Ever wondered why most cliques seem to consist of more guys than girls?
I didn't initially think I'd have to deal with the statistical aspect of my somewhat assumptiously hypothetical view that in general, youth social groups tend to have more guys than girls in them, but after Sab pointed out that that wasn't the case for the most part of her life from secondary school (girls' school, doesn't count) to JC (arts faculty - naturally more girls than guys) to NUS (premises to be addressed later), I went on a one-week observation to confirm this hypothesis.
Kee pointed out that there's the potential for biasness as a self-fulfilling prophecy, for example if I think that the trend is blue now, I will start to realise that I see more blues around. But my observation is thorough as I did take into careful consideration the groups of other gender proportions and looked out for them as much as I could.
And yes I guess I'd like to say now with conviction that in most social groups consisting of both genders, the general trend tends toward a larger population of guys. I see this everywhere - from prata shops to McDonald's to the streets to LAN shop kinda areas to malls to school itself, especially SMU, baffling as it may seem, because our school population supposedly comprises of more girls than guys.
So I'd like to address the proposition that social groups composed of guys and girls have more guys in them. To start off, it is noteworthy to realise that it is generally harder for a girl to just assimilate into any pre-existent groups. Groups with girls in them often have those same girls forming the core of the group on the onset of the group's formation right from the start and, often, any new additions are guys.
This is because guys socialise more easily without the predisposed need to already have social or emotional connections in place with the people they meet. On the other hand, girls often click better with whoever only if they form good social and emotional ties with them, which takes time. That's why guys can afford to not speak to each other for years and still be the best of buddies when they meet again, while girls often need to meet regularly to maintain social contact and keep their bonds close-knit in order to prevent any awkwardness or loss in friendship, so to speak, and start getting upset and whiney-bitchy when their good friends aren't able to upkeep the meet-ups or when their boyfriends aren't responsive. And also probably why guys can conjecture pick up lines like, "nice shoes, wanna fuck?" and seriously wish they'd work.
Perhaps another related reason is that girls tend to be more possessive than guys, so they will choose to remain with whatever clique they are already in (and, at the same time, hope that their clique pals stay fidel, often giving rise to displeasure at friends who are MIA often because they seem to have so many other 'more important friends' - female perspective taken into consideration here) rather than move around and mix on a longer term basis with other social groups. As such, guys are often less grounded with whichever social group they initially belong to and can assimilate into many other cliques and, at the same time, mind much less that any group mates are 'social butterflies' in the sense of the word.
An interesting point to note is that, when you consider the reverse scenario, the guys in groups with more girls than guys tend not to be your average Joes.

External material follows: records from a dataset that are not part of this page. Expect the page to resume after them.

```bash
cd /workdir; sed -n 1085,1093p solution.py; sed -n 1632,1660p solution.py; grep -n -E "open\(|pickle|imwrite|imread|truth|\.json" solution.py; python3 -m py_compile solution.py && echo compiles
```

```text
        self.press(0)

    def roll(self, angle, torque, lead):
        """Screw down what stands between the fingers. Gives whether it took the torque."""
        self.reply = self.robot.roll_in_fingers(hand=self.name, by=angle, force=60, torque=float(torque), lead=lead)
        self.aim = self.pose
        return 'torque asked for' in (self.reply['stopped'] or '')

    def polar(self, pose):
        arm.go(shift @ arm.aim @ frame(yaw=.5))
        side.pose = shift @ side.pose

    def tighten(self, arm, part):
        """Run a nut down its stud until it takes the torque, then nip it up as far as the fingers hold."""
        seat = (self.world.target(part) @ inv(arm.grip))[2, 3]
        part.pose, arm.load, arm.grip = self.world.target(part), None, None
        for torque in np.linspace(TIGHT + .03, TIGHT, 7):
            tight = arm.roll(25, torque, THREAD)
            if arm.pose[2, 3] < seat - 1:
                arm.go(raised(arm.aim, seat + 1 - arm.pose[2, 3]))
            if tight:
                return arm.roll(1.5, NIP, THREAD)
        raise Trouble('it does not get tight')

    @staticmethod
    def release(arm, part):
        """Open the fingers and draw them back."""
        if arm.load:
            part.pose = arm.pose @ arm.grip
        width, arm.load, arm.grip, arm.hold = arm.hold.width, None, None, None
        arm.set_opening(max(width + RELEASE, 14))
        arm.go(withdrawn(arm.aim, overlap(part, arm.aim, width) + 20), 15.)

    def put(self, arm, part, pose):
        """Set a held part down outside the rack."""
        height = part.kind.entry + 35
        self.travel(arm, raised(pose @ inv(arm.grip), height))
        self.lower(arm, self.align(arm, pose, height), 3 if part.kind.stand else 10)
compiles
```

They are often the 'girlfriend', soul mate or 'sister' type of guys who are more comfortable being with girls than guys, and the girls just like to call them out to shop or talk about semi- to full-blown girly stuff with. I must disclaim that I am not saying that they're gay, but these guys just tend to socialise better with girls and are perhaps more sensitive and sociable in a feminine sense. And the key situation is that such guys take up a small part of the male-type spectrum, so groups with such guys (which will entail more girls than guys) will be less common. Well, at least, this had better be the case, or the ladies will start complaining that there aren't that many good guys left (eh Jacq? Haha), which can be quite a prick.
To go deeper, one reason for this is that there are just more activities that girls can do than guys. This is somewhat like the fact that guys can only wear pants, while girls can wear skirts and pants. When you eliminate stuff like girly chat, manicure sessions, shopping for some, etc, there's just less things that guys can do or join girls in doing. On the flipside, many predominantly-male activities have become universal to both sexes, such as LAN gaming, playing pool and talking about soccer.

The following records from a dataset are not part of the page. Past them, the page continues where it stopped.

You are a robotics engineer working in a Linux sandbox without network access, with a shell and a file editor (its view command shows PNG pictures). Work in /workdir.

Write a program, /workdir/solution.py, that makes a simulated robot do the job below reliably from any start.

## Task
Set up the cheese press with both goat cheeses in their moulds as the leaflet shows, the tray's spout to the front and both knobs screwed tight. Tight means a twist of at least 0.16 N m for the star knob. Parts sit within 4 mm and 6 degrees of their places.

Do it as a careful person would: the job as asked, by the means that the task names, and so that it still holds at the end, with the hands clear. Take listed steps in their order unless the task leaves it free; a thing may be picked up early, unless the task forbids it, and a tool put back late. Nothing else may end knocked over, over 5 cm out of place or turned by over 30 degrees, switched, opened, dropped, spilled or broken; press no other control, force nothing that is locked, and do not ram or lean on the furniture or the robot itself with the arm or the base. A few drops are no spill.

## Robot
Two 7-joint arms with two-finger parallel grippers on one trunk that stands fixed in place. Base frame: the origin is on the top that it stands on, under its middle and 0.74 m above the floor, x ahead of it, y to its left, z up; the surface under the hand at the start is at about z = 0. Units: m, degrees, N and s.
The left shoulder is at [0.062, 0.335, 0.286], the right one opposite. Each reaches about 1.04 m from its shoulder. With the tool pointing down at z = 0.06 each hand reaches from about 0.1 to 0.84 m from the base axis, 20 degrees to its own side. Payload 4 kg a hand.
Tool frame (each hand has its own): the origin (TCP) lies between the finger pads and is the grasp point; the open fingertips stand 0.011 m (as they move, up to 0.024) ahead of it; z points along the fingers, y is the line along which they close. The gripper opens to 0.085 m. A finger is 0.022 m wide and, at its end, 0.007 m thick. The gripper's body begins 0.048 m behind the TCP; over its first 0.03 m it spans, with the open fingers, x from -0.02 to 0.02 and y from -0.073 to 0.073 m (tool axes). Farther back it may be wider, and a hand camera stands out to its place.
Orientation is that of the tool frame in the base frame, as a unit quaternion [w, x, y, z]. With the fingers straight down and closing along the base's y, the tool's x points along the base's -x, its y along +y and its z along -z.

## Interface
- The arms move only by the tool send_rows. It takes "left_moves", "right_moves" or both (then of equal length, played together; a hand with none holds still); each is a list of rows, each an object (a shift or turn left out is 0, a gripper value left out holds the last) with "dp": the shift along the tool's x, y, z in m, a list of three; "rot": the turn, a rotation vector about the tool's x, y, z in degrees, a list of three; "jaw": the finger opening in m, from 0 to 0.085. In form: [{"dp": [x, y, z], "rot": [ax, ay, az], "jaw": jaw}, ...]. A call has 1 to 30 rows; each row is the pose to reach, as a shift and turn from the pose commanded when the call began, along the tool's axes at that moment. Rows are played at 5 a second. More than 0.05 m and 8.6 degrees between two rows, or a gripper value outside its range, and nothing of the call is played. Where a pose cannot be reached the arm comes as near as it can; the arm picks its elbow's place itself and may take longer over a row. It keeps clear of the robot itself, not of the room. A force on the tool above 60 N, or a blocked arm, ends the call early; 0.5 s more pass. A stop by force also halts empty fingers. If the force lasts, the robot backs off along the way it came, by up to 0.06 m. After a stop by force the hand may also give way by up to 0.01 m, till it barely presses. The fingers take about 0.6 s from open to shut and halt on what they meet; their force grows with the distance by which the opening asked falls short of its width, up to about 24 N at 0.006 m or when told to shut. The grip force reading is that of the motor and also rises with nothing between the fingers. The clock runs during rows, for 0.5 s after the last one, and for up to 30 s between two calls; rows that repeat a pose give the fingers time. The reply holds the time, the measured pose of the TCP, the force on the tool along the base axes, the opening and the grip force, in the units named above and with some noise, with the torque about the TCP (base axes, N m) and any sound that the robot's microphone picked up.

With that, it will be harder for a guy to enter into an all-girl group and start talking about Edison Chen, but it will be easier for a girl to get along with a group that consists only of guys who love Manchester United and play DOTA, as the guy will have much less he will be interested to do with those girls while the girl will have more options of interest with which to spend the time with those guys. I don't quite know how to substantiate this, but I also somehow think that guys also tend to be more accomodating, i.e. they will fare better at ensuring that the girl assimilates by tending to moderate their male-centric conversations and attempting to explain, while girls will just continue going on and on and on about their own thing and not give a shit about the poor dude who ain't got a clue. Anyhooser, the resultant is that you don't have that many groups with more girls than guys once again.
This then begs the question, especially in a school like SMU that seriously has a lot more girls than guys: Where on earth do all the excess girls go?!
I can bring up a couple of reasons I'd reckon, the first of which is that there are quite a number of girls who are attached to guys who are perhaps in the army or from elsewhere, which thus does not affect the school's male population. One observation amongst the social groups that I know and my own clique as well is that the people who make up such sustainable groups tend very much to be single. This is because I'd presume that if you're attached, the amount of time you'd spend with your clique or social group will be greatly compromised. Kinda like how being in a relationship and clubbing somehow don't match. Hence, when you don't often have attached people forming such social groups and partaking in their day-to-day activities, the resultant cliques formed will be predominantly made up of singles.
So this is one way the numbers for the excess girls get accounted for.
Another is perhaps the idea that some girls are of the 'too cool for school' variety and simply choose not to hang out in school, or not hang out at all, preferring to meet their other like-minded female friends. Yinyin has pointed out that indeed, there aren't that many all-girls groups around in school, so maybe many of them either shun school to stay homey, or perhaps they do have all-girls groups but they hang out only outside of school sipping their tazo chai teas or fussing over Manolo Blahniks'. And since all-girls groups don't quite count in what we're looking at here, all these things factor in to make up the excess girls' numbers.
A branch-out point from this is that probably the reason why sometimes social groups in university hostels and JC may exhibit groups that have a higher proportion of girls than guys is that these situations most likely do not have a choice factor involved from the start. Often, in JC, your social group is your class and when you stay in hall, you have to hang out with the people who live there, so you lan lan (but well this would probably be a good thing for normally hot-blooded boys). Thus perhaps when the situation, where there is already a higher proportion of ladies to men, dictates the outcome of groups formed, then the reverse may be true. However, it is important to note that the groups we are talking about here are often formed with quite a high degree of choice and decision-making involved.
Back to the case of the supposed female surplus that never happened. Of course, there may be many other reasons for where the excess girls end up if places with a higher population of females counterintuitively produce groups that have a higher proportion of males. These probables presented are not exhaustive.
So in essence, when you remove the all-guys groups and the all-girls groups, and focus specifically on groups that comprise of both sexes, indeed it is noticeable that the proportion of males outweigh the females, and I have presented what I think are the reasons.
Haha maybe I'm just motivated to figure out why by the fact that the female fraction of my social group never grows, which led on to me noticing this trend in many other social groups as well. What more in a school like SMU; I'm just going, "seriously, where have all the ladies gone?"